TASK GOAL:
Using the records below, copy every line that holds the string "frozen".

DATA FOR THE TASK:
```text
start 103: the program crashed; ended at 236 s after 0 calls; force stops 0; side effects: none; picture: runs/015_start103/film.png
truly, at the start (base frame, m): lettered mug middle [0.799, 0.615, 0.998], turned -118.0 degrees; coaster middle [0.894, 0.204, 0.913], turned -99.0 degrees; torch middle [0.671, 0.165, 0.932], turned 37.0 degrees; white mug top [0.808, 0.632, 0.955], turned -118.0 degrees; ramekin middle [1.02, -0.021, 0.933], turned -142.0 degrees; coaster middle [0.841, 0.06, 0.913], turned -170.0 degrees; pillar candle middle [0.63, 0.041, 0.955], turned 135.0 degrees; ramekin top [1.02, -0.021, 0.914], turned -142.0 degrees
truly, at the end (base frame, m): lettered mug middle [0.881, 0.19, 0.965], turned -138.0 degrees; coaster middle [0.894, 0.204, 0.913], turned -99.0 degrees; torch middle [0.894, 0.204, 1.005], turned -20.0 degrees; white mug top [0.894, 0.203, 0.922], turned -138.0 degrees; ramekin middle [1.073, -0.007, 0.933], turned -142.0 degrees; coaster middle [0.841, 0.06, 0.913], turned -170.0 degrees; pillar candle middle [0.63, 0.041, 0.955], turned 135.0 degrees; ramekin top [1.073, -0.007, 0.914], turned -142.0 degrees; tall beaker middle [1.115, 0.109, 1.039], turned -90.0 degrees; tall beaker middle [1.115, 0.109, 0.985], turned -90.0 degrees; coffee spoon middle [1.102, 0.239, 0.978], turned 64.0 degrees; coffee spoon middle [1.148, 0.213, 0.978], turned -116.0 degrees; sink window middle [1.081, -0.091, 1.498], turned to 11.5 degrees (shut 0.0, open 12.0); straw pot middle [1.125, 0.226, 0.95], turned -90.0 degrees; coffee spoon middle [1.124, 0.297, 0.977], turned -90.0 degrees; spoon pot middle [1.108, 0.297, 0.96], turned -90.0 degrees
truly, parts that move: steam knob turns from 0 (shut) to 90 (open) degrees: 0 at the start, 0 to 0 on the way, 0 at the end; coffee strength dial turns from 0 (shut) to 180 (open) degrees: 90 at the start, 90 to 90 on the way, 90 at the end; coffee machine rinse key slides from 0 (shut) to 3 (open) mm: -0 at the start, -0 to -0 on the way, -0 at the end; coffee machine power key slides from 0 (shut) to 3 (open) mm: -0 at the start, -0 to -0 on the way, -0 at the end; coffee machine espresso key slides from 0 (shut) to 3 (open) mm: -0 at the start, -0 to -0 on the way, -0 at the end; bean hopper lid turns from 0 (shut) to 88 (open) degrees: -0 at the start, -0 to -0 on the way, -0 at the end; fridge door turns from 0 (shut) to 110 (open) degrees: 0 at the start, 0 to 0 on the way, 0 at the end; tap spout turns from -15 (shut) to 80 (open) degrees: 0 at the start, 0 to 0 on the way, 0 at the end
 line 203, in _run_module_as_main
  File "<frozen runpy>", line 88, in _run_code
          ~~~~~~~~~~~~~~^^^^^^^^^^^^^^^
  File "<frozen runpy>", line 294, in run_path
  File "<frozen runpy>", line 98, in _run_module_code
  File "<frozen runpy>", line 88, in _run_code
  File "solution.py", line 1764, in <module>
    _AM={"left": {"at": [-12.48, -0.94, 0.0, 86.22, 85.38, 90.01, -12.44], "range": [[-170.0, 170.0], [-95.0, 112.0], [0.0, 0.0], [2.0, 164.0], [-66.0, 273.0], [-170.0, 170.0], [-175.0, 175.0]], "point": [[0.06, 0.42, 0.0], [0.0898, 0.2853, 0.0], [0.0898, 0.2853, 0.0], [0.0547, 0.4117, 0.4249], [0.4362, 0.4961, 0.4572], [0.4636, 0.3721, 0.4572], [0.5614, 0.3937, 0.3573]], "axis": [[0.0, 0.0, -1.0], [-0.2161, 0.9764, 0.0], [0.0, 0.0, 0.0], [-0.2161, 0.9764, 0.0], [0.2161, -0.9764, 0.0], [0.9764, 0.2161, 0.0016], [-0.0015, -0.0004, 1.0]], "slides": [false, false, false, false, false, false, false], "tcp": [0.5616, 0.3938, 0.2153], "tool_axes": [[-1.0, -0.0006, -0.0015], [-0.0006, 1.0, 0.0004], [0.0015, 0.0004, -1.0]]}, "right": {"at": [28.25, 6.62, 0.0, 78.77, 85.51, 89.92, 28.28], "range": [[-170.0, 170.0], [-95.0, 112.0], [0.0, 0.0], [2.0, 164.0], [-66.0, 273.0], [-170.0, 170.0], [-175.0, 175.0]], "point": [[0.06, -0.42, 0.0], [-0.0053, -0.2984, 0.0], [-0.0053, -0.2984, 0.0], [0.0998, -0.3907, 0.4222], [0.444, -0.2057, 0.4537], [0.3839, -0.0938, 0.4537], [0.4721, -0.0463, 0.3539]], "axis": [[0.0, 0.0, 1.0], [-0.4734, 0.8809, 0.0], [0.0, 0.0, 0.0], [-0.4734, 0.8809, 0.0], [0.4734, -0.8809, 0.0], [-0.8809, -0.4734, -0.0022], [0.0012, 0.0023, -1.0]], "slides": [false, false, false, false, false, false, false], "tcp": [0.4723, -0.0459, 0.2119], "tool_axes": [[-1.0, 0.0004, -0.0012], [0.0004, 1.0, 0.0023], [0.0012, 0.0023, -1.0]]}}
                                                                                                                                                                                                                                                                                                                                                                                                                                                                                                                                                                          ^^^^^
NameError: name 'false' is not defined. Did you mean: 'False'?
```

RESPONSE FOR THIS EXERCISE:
  File "<frozen runpy>", line 88, in _run_code
  File "<frozen runpy>", line 294, in run_path
  File "<frozen runpy>", line 98, in _run_module_code
  File "<frozen runpy>", line 88, in _run_code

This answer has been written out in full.